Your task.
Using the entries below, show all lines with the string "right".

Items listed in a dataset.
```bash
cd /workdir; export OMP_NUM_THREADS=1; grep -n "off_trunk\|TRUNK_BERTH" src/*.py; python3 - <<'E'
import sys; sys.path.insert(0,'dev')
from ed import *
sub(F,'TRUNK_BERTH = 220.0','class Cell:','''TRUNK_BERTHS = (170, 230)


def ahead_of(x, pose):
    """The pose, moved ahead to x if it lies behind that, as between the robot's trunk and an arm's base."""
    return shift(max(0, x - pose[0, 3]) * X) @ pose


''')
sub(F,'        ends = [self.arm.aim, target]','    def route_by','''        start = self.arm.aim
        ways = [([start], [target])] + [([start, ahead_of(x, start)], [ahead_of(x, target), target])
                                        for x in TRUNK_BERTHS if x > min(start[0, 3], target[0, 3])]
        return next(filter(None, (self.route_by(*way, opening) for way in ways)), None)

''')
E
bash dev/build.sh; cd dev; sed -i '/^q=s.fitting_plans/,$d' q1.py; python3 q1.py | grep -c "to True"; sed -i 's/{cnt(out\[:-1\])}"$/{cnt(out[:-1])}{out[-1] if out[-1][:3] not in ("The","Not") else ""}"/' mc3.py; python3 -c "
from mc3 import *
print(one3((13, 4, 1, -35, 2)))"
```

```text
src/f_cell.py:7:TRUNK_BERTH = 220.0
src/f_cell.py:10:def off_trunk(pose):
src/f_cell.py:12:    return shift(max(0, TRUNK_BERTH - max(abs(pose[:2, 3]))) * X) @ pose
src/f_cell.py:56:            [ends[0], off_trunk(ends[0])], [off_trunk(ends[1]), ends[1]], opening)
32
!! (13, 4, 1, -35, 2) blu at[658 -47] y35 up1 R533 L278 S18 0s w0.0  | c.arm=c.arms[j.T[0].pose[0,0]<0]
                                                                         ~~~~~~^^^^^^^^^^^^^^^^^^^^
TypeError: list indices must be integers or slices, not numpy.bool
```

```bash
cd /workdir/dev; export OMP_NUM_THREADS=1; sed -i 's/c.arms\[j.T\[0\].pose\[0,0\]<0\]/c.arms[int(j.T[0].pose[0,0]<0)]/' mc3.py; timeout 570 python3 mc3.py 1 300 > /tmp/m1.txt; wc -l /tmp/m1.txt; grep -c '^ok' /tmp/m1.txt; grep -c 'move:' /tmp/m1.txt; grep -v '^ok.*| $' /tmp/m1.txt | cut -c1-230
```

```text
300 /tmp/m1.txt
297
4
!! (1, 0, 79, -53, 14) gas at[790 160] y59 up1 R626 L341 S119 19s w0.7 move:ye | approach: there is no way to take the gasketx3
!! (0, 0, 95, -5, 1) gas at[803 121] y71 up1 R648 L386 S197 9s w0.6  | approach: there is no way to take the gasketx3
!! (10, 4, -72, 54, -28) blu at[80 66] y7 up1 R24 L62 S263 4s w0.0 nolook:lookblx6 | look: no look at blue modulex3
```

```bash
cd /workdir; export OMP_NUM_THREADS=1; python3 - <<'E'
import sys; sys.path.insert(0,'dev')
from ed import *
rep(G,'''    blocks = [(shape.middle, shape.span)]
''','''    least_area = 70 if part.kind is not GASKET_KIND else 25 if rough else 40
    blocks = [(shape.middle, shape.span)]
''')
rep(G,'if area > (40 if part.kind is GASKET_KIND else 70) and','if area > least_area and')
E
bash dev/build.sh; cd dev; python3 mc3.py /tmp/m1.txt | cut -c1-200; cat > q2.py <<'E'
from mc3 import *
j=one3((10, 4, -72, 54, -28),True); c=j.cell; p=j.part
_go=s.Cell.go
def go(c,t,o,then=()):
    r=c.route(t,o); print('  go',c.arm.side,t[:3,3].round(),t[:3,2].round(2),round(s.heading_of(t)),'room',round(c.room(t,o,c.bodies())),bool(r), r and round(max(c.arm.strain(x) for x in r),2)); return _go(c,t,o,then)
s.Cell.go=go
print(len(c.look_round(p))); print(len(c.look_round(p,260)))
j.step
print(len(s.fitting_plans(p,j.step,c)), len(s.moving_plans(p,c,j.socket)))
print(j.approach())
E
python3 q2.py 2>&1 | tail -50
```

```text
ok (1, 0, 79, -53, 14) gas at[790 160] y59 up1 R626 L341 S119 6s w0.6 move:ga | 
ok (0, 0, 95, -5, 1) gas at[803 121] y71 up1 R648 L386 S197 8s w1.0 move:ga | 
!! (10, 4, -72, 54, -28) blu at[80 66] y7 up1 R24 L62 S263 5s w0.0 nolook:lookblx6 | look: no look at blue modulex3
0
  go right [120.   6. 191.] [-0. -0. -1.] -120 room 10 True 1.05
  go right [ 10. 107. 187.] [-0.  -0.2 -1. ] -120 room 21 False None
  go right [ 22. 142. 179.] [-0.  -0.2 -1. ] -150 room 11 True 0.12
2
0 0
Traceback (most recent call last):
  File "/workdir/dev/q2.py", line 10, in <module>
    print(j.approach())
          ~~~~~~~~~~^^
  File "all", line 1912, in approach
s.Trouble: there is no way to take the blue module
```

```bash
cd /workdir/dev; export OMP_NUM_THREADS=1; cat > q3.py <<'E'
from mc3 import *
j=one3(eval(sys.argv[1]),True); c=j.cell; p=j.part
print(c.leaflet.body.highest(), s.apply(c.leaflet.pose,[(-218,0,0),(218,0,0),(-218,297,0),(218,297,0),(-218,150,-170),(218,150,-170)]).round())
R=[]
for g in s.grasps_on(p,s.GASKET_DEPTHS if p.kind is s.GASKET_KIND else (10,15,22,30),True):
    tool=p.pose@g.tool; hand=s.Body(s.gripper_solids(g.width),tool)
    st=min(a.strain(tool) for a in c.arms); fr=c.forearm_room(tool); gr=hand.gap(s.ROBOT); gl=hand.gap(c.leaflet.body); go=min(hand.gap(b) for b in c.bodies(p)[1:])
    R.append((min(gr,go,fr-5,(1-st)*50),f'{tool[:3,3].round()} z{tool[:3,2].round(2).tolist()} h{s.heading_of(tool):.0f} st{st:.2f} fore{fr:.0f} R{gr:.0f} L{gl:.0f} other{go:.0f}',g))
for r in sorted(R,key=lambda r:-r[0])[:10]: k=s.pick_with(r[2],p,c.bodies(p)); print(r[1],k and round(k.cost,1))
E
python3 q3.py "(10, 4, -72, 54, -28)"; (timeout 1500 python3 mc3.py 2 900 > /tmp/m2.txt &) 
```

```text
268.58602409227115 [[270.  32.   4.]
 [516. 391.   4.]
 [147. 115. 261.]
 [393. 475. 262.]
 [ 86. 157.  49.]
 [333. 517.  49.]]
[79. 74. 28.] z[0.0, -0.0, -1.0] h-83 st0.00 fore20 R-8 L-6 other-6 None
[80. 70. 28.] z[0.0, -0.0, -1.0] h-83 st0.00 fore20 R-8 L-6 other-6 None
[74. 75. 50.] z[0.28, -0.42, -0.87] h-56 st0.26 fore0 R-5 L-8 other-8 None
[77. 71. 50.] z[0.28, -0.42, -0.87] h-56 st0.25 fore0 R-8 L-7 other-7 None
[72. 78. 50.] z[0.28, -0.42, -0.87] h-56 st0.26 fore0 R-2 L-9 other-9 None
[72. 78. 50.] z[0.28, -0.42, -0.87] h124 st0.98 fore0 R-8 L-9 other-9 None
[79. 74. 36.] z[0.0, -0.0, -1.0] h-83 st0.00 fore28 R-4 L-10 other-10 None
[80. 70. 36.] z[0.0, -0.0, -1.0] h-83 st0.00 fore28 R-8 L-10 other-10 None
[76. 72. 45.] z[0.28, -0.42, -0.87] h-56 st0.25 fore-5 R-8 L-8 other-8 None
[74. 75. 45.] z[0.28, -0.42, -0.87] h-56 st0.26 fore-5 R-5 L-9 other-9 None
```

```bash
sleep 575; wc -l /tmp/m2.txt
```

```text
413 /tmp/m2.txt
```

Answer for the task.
  go right [120.   6. 191.] [-0. -0. -1.] -120 room 10 True 1.05
  go right [ 10. 107. 187.] [-0.  -0.2 -1. ] -120 room 21 False None
  go right [ 22. 142. 179.] [-0.  -0.2 -1. ] -150 room 11 True 0.12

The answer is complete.